Asunciones en la maniobra estratégica

No pertenezco a esa parte de la audiencia de los teóricos de la argumentación que necesitan persuadirse del valor de incorporar la retórica a la argumentación. Cualquier modelo de argumentación que busque focalizar la retórica no puede ser ayudado por componentes del trabajo de Van Eemeren y Houtlosser. Las decisiones que hacen hablantes y escritores al seleccionar términos y estructuras de sus argumentos, por ejemplo, se destinan a dar a sus ideas presencia. Las afirmaciones se designan para captar la atención de la audiencia, de modo que resalten en su mente ideas específicas. Incluso la primera dimensión, la de seleccionar un asunto, implica este intento (1999b, p. 168). Pero es mediante el uso de figuras retóricas como dispositivos presentacionales que esto se torna más evidente, en tanto ellas “hacen que las cosas se presenten en la mente” (1999a, p. 166; 1999c, p. 485). Veo que esto es un eco y un reconocimiento importante del énfasis de Perelman y Olbrechts-Tyteca sobre el modo en el que las figuras retóricas atraen la atención en la argumentación (1969, p. 168).

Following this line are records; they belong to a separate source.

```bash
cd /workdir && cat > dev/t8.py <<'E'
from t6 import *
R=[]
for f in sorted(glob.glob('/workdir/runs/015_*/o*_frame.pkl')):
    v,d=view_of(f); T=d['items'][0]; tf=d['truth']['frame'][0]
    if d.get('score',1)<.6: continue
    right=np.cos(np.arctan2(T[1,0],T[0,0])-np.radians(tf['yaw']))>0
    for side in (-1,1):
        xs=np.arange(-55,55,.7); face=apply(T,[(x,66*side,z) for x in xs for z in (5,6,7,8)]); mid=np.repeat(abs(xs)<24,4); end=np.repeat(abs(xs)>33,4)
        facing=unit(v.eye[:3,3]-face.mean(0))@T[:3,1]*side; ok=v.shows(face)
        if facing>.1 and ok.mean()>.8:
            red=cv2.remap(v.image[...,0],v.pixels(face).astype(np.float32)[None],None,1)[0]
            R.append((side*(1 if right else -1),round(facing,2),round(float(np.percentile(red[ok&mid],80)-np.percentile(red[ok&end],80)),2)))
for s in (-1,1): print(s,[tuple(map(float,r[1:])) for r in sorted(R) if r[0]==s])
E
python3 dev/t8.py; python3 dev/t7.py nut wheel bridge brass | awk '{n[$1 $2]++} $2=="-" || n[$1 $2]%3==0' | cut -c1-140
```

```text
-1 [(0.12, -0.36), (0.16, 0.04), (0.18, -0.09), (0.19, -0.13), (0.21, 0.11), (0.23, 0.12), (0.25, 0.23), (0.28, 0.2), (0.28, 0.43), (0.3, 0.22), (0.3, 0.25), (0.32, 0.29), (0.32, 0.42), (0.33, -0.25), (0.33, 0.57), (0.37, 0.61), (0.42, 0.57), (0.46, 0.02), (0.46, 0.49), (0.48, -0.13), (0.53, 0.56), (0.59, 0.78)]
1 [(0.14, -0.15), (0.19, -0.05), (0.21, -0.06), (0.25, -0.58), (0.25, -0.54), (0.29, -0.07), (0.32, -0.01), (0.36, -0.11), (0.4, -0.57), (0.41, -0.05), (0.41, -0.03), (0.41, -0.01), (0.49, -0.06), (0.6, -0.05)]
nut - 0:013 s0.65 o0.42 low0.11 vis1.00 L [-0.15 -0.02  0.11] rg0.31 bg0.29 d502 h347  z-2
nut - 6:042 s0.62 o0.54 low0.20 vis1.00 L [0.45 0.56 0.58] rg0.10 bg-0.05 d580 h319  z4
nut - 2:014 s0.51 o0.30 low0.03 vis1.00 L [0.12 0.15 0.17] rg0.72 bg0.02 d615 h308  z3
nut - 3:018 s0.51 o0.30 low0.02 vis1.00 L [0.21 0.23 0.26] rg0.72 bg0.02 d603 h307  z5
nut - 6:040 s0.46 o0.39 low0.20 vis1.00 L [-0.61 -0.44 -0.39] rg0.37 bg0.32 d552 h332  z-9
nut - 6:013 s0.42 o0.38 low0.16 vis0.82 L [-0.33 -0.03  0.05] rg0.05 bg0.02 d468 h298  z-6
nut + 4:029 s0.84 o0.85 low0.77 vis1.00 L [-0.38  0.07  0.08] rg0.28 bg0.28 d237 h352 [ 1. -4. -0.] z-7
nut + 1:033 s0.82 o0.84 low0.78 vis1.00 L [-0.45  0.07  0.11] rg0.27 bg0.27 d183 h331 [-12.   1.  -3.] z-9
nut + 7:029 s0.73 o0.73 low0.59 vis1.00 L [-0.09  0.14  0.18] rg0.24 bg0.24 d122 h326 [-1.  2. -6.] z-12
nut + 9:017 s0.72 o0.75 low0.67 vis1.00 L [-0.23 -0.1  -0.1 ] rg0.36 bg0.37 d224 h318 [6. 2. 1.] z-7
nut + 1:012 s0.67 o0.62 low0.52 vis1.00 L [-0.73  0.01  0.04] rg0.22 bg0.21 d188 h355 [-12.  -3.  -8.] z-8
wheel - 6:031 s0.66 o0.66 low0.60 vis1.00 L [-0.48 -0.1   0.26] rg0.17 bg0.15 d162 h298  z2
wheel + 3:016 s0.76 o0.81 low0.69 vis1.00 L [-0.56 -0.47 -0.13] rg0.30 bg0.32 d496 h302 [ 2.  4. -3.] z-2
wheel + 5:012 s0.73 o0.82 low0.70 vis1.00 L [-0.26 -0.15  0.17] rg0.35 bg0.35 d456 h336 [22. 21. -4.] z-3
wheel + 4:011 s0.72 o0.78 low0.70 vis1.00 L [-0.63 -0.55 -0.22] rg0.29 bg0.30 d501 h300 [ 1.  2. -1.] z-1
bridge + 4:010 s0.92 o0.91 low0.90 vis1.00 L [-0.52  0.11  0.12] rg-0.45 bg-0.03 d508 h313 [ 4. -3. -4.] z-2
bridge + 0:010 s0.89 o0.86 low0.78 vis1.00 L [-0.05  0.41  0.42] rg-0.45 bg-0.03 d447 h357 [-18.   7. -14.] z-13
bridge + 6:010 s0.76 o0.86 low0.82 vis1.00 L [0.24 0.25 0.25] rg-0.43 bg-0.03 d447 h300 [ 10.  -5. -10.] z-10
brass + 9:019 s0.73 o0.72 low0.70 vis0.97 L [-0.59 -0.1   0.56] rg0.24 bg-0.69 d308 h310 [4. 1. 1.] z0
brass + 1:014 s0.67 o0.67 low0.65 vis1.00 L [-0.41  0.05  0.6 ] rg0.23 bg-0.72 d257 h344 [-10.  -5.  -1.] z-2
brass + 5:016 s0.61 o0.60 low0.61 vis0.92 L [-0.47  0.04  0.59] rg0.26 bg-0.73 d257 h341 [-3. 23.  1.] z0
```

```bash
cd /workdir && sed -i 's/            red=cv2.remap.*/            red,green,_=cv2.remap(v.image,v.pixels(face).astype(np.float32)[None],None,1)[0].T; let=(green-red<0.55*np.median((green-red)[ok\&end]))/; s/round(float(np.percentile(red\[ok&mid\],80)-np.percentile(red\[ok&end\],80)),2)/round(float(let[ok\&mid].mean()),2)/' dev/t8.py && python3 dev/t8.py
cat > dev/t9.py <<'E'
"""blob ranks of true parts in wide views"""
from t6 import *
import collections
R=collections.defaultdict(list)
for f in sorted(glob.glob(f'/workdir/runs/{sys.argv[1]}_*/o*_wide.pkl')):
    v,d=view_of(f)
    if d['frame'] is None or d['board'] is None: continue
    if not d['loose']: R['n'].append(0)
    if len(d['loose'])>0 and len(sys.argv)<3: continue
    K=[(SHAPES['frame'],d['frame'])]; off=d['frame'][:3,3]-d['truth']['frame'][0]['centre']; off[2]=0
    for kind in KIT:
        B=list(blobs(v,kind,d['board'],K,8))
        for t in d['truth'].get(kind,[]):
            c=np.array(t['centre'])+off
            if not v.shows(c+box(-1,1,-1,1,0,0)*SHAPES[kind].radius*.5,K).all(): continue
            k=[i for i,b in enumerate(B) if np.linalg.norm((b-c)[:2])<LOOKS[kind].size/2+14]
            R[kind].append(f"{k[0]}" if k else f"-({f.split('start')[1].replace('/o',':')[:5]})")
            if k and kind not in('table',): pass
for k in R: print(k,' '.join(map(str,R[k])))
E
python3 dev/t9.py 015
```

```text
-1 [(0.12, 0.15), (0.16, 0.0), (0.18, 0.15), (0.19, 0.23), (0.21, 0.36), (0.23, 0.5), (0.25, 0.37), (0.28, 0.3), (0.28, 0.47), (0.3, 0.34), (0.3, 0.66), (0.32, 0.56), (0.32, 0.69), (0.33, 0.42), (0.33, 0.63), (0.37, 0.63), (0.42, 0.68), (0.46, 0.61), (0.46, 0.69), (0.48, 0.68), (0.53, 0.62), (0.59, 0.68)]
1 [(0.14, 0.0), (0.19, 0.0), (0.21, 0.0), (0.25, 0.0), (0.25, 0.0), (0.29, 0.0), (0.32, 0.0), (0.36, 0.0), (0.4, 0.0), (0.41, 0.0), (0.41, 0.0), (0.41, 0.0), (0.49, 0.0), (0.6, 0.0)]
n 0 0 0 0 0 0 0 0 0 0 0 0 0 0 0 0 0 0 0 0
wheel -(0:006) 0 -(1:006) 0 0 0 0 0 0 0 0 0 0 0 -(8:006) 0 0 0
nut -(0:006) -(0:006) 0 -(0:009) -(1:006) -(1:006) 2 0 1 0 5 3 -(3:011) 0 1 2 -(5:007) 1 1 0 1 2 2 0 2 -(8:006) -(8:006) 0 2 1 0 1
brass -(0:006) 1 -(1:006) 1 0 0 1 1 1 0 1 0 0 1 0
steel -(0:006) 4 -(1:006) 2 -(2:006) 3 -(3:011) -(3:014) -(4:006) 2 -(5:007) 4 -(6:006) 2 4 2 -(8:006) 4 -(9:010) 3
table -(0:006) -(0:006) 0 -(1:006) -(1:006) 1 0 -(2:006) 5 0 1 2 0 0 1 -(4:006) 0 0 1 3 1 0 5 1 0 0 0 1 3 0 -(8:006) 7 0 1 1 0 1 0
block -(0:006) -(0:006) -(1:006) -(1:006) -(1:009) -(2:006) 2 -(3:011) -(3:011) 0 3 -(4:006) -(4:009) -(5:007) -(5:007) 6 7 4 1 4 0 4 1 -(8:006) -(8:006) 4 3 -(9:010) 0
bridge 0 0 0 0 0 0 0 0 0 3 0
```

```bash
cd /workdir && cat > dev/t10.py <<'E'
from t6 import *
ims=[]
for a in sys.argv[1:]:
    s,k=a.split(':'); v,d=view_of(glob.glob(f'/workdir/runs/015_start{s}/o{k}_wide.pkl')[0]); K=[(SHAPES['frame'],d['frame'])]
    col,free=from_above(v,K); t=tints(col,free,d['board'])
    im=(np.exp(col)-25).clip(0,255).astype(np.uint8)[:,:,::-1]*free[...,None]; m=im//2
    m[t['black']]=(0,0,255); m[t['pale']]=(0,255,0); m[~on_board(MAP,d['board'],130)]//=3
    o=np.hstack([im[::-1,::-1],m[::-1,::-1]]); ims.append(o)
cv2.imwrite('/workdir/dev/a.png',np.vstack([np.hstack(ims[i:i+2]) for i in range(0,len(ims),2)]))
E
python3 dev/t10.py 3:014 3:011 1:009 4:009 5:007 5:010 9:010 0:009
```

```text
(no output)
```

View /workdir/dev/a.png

Por otra parte, en mi propio trabajo he focalizado más el rol jugado por la audiencia en la argumentación que sobre las maniobras estratégicas adoptadas por los argumentadores. Al respecto, existen varias asunciones prevalentes conectadas con el proyecto de la maniobra estratégica que establecen la aproximación lejos de la dirección que mi propio trabajo ha seguido. Esto involucra el rol subsidiario que el primero ha dado a la retórica en relación con la dialéctica y la importancia relativa que el proyecto brinda a los argumentadores sobre las audiencias. Los argumentadores, se nos dice, no solo están interesados en resolver diferencias de opinión; ellos diseñan sus contribuciones a fin de resolver disputas en su propio favor. Es su auto-interés racional que los vuelve retóricos. El primer error ha sido prestar atención a los “propósitos de los argumentadores” (Van Eemeren & Houtlosser, 2003, p. 2) que se ha visto como una falta en el proyecto pragma-dialéctico. Pero la razón retórica que es crucial para la argumentación en muchos otros modelos lo es porque la argumentación es exclusivamente orientada hacia la audiencia. En los intercambios dialécticos entre participantes en una disputa podemos monitorear las estrategias que cada uno usa para avanzar sus propios intereses. Pero en la argumentación de variedad monológica, en la que la discusión crítica debe imaginarse y el rol de una parte “activarse”, tal atención primaria al argumentador parece desequilibrada. Más atención a las nociones de audiencia puede modificar para bien el modo en el que pensamos sobre la maniobra estratégica en la argumentación. Esto es lo que sugeriré en lo que sigue.2 Además, al proceder a explicar alguno de los modos alternativos en los que he incorporado estrategias de la retórica en la argumentación, consideraré otra asunción que asiste al proyecto, a saber que la retórica misma no es suficientemente racional sino que necesita de la dialéctica para ser “disciplinada”.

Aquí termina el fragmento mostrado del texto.